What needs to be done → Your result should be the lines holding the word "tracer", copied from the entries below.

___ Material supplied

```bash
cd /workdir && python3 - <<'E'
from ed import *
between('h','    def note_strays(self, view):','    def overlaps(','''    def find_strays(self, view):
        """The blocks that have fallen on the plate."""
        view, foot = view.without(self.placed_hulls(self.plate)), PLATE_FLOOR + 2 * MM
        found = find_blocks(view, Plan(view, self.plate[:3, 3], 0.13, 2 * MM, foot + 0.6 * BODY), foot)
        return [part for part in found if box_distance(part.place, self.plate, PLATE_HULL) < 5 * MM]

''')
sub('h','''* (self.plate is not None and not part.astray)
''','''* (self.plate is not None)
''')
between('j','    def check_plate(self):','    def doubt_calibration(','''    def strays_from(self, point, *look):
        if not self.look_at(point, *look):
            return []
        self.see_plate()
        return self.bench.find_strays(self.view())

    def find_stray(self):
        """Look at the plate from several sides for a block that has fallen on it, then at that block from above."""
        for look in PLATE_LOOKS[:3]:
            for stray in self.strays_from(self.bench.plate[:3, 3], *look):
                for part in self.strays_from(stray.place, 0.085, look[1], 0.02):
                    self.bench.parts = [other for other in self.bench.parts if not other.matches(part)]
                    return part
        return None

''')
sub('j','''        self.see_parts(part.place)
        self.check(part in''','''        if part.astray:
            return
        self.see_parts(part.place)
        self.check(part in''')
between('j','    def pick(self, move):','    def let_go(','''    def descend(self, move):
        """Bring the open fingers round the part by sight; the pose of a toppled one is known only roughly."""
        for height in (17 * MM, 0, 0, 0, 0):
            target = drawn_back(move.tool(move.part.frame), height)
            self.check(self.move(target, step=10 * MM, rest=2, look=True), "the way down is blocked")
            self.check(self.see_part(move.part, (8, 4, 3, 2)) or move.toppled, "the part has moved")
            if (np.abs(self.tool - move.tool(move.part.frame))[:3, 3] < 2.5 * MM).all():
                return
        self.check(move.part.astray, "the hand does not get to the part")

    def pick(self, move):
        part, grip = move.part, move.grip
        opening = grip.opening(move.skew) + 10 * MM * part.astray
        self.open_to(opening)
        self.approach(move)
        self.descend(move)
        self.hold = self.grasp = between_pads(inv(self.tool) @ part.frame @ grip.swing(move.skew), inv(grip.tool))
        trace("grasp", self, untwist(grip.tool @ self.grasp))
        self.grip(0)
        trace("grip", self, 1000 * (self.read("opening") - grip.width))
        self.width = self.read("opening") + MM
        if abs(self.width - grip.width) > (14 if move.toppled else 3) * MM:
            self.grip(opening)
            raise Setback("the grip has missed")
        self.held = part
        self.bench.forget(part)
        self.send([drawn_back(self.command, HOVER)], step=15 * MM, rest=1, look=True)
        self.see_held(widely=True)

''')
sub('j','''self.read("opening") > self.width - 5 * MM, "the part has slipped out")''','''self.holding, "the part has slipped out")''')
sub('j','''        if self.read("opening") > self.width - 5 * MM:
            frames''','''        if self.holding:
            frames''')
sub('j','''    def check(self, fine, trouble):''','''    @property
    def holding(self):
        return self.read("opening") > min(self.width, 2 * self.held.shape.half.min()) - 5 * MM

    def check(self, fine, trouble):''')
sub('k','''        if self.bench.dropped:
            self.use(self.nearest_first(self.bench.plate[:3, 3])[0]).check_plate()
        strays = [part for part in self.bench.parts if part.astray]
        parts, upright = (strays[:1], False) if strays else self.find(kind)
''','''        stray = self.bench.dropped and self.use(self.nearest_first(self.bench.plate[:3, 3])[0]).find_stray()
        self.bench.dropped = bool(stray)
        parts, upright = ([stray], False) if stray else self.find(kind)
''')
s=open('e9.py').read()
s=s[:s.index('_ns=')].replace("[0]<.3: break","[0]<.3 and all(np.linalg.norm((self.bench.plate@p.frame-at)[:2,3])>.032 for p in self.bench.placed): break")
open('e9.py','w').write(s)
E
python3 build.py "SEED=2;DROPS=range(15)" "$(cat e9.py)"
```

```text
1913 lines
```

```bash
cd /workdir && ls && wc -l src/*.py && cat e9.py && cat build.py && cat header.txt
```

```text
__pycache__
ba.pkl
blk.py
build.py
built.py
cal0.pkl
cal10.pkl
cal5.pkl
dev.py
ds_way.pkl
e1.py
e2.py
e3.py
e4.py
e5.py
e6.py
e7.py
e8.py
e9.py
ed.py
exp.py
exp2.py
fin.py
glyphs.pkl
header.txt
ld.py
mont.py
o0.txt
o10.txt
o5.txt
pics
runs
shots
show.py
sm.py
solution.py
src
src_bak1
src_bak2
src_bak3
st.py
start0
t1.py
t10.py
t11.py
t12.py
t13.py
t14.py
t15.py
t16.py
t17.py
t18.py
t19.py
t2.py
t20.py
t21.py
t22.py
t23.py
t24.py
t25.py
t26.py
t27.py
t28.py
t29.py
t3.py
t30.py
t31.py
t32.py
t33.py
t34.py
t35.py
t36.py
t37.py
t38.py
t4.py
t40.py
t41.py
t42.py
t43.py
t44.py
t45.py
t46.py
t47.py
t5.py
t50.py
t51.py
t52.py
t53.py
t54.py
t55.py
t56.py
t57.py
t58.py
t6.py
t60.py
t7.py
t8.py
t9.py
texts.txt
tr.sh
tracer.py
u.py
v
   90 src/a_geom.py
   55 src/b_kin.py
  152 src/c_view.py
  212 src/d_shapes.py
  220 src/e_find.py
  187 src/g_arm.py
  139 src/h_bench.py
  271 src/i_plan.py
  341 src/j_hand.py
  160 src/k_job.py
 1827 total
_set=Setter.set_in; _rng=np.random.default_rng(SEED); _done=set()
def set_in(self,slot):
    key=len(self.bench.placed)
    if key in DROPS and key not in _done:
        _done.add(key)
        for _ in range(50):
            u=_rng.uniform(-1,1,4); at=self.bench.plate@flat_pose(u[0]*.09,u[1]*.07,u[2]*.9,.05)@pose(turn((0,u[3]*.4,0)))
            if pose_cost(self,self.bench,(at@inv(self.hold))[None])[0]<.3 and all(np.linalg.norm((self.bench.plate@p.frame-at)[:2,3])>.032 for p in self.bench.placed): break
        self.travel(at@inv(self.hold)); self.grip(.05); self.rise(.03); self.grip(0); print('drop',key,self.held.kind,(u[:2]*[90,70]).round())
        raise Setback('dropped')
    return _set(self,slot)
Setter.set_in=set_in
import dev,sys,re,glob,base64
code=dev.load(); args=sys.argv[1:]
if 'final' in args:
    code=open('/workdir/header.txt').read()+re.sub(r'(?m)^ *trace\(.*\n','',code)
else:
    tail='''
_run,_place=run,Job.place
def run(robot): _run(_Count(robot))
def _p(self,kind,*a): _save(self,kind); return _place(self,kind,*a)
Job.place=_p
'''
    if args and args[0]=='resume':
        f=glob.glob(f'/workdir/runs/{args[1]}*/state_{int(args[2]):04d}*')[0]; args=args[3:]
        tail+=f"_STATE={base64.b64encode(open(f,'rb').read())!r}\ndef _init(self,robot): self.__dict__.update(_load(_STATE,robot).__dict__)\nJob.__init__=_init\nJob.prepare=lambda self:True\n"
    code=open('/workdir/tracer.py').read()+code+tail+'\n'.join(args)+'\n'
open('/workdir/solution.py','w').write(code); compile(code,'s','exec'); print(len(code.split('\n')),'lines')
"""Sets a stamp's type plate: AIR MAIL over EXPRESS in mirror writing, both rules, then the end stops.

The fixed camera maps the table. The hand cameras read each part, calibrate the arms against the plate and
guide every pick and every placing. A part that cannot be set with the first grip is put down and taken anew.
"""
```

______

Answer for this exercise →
tracer.py
    code=open('/workdir/tracer.py').read()+code+tail+'\n'.join(args)+'\n'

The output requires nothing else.